Thomas Jefferson Papers

Editorial Note: Reply to the Danbury Baptist Association

Reply to the Danbury Baptist Association
Editorial Note

On the first day of the new year, Jefferson prepared the final version of his response to an October address from the Danbury Baptist Association, a group of 26 churches in western Connecticut and eastern New York. He had received the address only two days earlier, almost three months after it was written, on the same day that a wheel of cheese from the citizens of Cheshire, Massachusetts, another predominantly Baptist New England town, arrived in Washington. He began to draft his answer to the Baptists right away. John Leland, the itinerant preacher who presented the cheese and the Danbury address on 30 Dec. to the president, had a theological affinity with Nehemiah Dodge of the Danbury Baptist Association and, like Jefferson and Madison, was an advocate for religious freedom in Virginia in the late 1780s. Leland might have been asked to deliver the Danbury Baptists’ address in person to Jefferson, which could account for its delay in reaching the federal city (L. H. Butterfield, “Elder John Leland, Jeffersonian Itinerant,” Proceedings of the American Antiquarian Society, 62 [1952]`, 189, 207; John Leland, Some Events in the Life of John Leland [Pittsfield, Mass., 1838], 31, 32; William G. McLoughlin, New England Dissent, 1630–1833: The Baptists and Separation of Church and State, 2 vols. [Cambridge, Mass., 1971], 2:930; Hartford Connecticut Courant, 8 Feb. 1802; From the Danbury Baptist Association, [after 7 Oct. 1801], in Vol. 35:407–9; Presentation of the “Mammoth Cheese,” above).

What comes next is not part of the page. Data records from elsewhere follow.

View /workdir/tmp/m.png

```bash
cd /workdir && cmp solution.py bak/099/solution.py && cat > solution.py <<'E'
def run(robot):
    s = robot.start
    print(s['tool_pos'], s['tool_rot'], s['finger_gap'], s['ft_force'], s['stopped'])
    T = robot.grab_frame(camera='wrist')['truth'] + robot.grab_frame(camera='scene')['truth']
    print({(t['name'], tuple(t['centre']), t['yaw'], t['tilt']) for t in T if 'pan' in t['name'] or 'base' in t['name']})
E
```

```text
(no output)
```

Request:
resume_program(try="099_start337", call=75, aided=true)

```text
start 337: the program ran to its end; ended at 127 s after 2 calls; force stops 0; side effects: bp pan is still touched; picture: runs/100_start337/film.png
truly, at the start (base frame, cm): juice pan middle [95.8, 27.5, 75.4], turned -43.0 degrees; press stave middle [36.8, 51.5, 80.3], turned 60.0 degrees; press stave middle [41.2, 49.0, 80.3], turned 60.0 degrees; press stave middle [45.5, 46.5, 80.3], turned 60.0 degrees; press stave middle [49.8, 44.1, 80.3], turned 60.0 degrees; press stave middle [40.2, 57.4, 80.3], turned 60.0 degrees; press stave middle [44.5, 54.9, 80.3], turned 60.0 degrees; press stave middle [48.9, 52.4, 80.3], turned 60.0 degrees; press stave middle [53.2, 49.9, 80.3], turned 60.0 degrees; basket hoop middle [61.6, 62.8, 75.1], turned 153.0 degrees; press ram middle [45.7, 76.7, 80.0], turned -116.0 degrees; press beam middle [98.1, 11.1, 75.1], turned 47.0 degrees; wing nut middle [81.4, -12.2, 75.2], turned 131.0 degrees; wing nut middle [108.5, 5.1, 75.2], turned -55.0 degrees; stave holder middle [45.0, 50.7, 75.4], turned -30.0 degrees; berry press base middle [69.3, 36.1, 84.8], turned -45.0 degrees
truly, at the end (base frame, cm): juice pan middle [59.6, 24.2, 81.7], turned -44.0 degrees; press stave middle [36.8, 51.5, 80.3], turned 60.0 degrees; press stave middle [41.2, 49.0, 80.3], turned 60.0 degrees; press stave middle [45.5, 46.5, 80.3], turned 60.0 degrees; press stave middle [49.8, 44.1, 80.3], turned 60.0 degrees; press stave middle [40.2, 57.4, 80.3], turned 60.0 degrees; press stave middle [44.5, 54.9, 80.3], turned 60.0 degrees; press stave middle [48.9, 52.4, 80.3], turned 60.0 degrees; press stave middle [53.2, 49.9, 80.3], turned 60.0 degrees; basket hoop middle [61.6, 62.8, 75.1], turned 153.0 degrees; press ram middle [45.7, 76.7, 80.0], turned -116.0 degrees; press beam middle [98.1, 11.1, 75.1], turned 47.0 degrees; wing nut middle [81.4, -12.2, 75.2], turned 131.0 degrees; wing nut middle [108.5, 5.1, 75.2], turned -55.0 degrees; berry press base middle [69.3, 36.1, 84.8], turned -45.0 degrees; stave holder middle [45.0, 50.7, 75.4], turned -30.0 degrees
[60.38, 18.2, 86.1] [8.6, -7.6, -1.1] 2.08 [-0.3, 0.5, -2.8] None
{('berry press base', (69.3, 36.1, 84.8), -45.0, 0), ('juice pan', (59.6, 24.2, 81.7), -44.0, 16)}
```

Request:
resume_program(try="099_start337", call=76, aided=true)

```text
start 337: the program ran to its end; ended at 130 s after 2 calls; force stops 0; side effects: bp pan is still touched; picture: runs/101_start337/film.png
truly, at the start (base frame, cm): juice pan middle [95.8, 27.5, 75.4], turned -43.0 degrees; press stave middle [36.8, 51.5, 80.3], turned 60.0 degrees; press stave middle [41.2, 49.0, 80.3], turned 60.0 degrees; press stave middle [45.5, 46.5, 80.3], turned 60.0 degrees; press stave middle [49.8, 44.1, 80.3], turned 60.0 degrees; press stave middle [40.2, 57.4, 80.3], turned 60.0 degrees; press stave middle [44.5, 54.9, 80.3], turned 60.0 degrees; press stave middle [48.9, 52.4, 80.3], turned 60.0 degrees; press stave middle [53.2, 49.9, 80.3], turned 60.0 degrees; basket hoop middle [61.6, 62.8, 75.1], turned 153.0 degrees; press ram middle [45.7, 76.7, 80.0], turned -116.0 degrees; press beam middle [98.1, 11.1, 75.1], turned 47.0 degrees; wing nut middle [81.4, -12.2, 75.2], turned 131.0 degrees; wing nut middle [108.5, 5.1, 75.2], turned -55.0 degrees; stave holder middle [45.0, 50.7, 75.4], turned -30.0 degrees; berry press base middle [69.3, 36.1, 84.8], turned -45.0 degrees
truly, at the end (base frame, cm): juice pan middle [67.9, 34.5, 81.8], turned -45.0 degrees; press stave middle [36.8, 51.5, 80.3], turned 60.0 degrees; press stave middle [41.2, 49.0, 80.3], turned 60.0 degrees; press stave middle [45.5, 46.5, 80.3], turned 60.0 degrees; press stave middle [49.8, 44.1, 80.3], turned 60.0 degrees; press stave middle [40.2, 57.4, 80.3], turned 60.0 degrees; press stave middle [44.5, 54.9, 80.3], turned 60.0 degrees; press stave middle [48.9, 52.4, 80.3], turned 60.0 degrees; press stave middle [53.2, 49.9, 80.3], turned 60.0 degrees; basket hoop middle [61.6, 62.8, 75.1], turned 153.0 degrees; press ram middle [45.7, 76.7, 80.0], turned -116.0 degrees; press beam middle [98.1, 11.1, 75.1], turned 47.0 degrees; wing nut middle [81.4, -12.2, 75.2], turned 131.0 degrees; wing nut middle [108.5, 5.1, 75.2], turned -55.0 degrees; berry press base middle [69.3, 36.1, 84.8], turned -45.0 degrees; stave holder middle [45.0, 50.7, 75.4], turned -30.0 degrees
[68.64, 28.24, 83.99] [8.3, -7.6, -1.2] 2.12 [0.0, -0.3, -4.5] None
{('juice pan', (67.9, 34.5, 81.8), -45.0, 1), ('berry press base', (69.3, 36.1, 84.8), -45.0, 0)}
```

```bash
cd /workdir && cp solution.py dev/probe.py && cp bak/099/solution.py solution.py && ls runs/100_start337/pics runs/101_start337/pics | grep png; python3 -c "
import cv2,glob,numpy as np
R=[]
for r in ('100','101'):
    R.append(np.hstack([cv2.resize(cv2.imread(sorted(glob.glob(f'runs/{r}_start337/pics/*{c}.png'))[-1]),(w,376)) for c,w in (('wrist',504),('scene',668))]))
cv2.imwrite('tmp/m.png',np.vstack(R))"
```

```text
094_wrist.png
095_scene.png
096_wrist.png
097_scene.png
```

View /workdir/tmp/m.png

The convergence of the arrival of Massachusetts citizens bringing the cheese, the address of the Danbury Baptists, and the New Year’s Day public reception at the President’s House provided an ideal occasion for Jefferson to express his thoughts on the place of religion in American civil society. Jefferson seems to have been writing directly to New Englanders, but also for a national audience. He knew of the appointment by the United States House of Representatives of its first Baptist chaplain and he was keenly aware of the “antient habit” of proclaiming days of thanksgiving in the New England states (Margaret Bayard Smith, The First Forty Years of Washington Society, ed. Gaillard Hunt [New York, 1906], 397–8, 400; JHR description begins Journal of the House of Representatives of the United States, Washington, D.C., 1826, 9 vols. description ends , 4:13; Robert V. Remini, The House: The History of the House of Representatives [New York, 2006], 513).

Jefferson began to prepare his reply, consulted with Republicans Gideon Granger and Levi Lincoln, who were knowledgeable about the New England constituents, and requested their prompt attention and critique of his draft reply (see Documents II, III, and IV). Both men expeditiously reviewed the president’s draft and returned their comments, with Granger recommending no changes and Lincoln advising Jefferson to be more guarded in his discussion of fast days. Heeding that advice, Jefferson removed a sentence from the draft, just as he had taken a passage out of his annual message in response to comments from members of the cabinet (see Document I, note 5, and Vol. 35:616–7, 647–8, 650n). Jefferson also invited William Eustis, a moderate Republican congressman from Massachusetts who could offer insights on the New England political climate, to dine with him on New Year’s Day (TJ to William Eustis, 30 Dec. 1801).

Jefferson’s surviving papers give no indication that he consulted with other congressmen or cabinet members on crafting his response. Whatever conversations he may have had on the matter including those with Secretary of State Madison, a friend and fellow Virginian with whom Jefferson might very well have discussed the free exercise of religion, have gone unrecorded.

Jefferson’s New Year’s reply to the Danbury Baptists does not seem to have appeared in the Washington press at all. Its first known publication was on 18 Jan. 1802 in Denniston and Cheetham’s New York newspaper, American Citizen. The minutes of the Danbury Baptist Association make no mention of the president’s reply to their address, and it received little coverage in Connecticut newspapers (Hartford American Mercury, 28 Jan. 1802; New London Bee, 3 Feb. 1802; Minutes of the Danbury Baptist Association, Held at Wallingford, October 6 and 7, 1802; Together with Their Circular and Corresponding Letters [New Haven, 1802]; Shaw-Shoemaker description begins Ralph R. Shaw and Richard H. Shoemaker, comps., American Bibliography: A Preliminary Checklist for 1801–1819, New York, 1958–63, 22 vols. description ends , No. 1812). Yet the letter, with its now-famous phrase of the “wall of separation between church and state,” continues to be reprinted, reinterpreted, and debated to this day.